Does Minimum Grading Inflate Grades and Lead to Social Promotion?

Does Minimum Grading Inflate Grades and Lead to Social Promotion?

 

From the Marshall Memo #451

In this Educational Researcher article, James Carifio and Theodore Cary (professor and researcher at University of Massachusetts/Lowell) report on their study of seven years of student grading data from an urban high school. They wanted to see if the practice of minimum grading (which the school used throughout the study) had the negative effects critics allege: grade inflation or social promotion. 

Minimum grading, which usually involves setting 50 as the lowest grade students can get, is a response to the devastating impact that one or two atypically low grades can have on students’ overall achievement, leading them to give up hope of passing. The problem is inherent in the 100-point grading scale, in which failing grades make up a disproportionate 3/5 of the scale – “a badly lopsided scale that is heavily gamed against the student,” say Carifio and Cary. “Current 100-point grading scales stand in sharp contrast to the original use of the 100-point scale in the 19th century, where an average grade was 50, and grades either above 75 or below 25 were rare.” 

The argument for minimum grading is that it keeps struggling students in the game, motivating them to keep working because they feel more in control of their achievement.

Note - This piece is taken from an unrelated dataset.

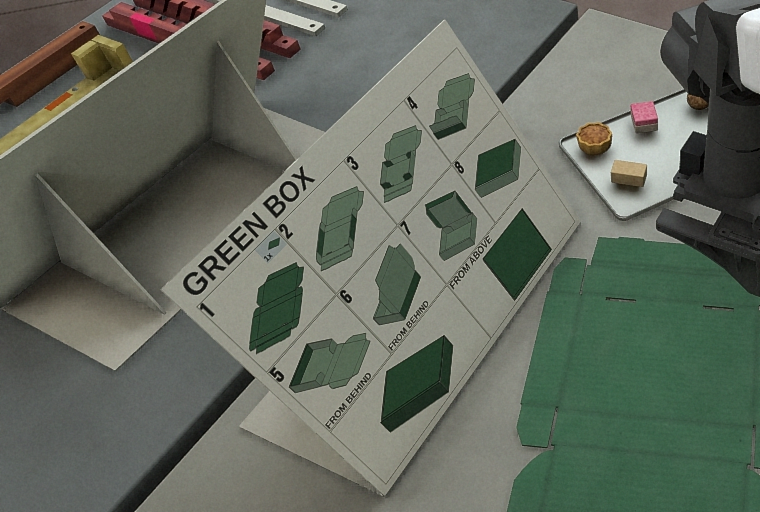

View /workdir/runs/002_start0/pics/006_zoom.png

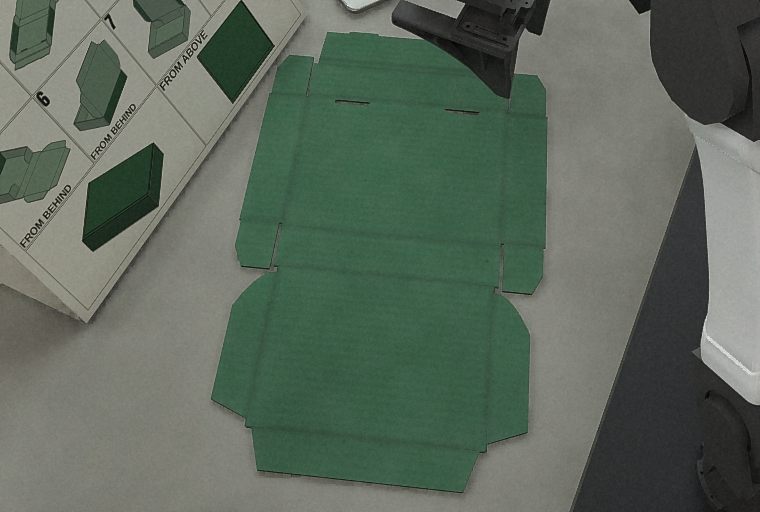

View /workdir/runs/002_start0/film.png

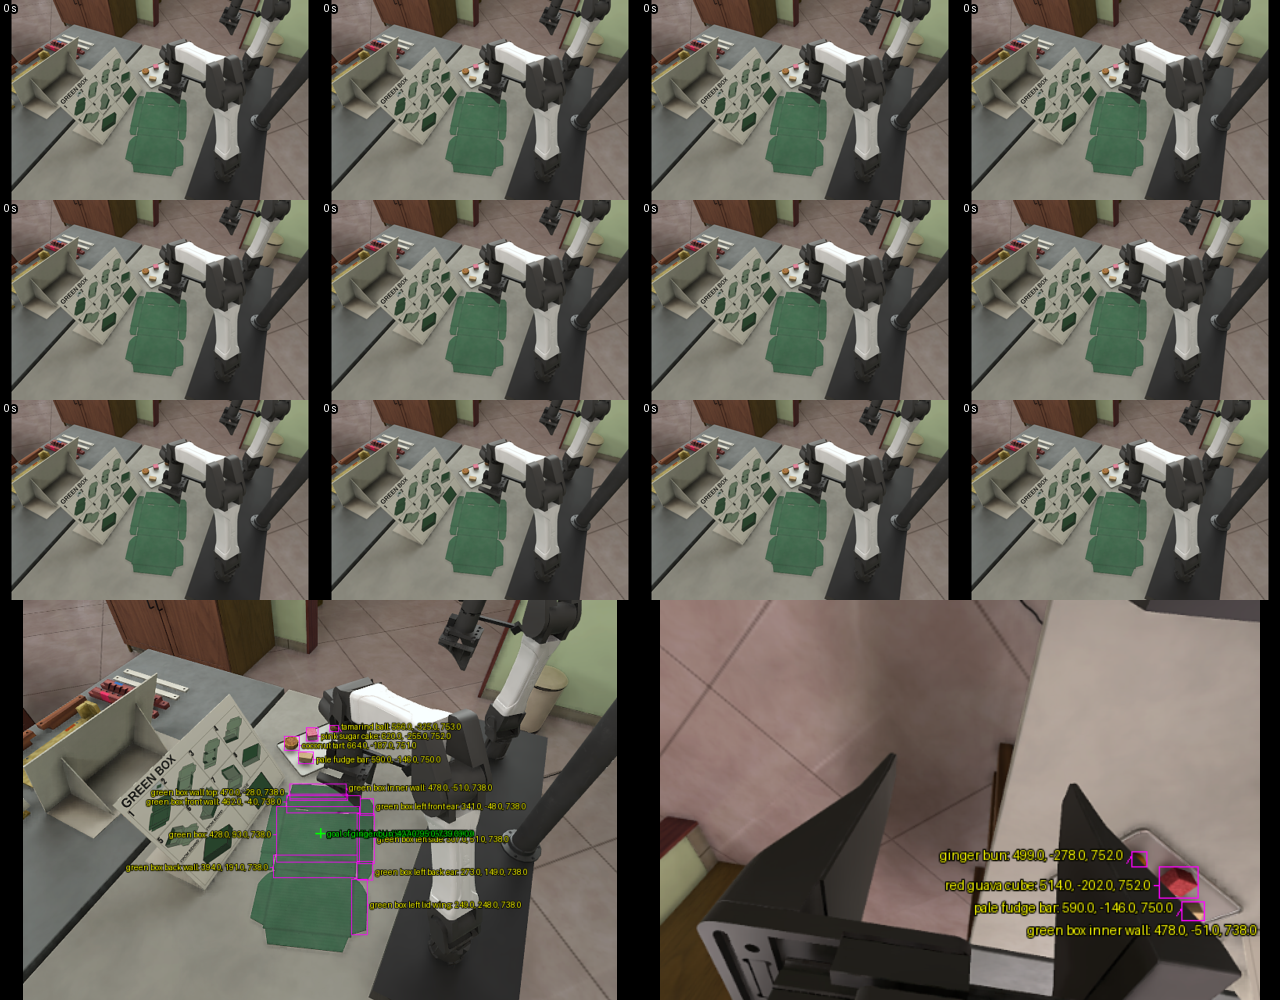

Critics argue that minimum grading waters down academic standards, inflates grades, and provides an unfair and unearned boost to students who are not cutting the mustard. Districts that implement minimum grading sometimes encounter fierce, ideologically driven opposition. In fact, the governor of Texas recently signed legislation outlawing minimum grading (which 1,000 of the state’s 1,139 districts were using in some form). Six districts have taken the state to court in an effort to continue using minimum grading. 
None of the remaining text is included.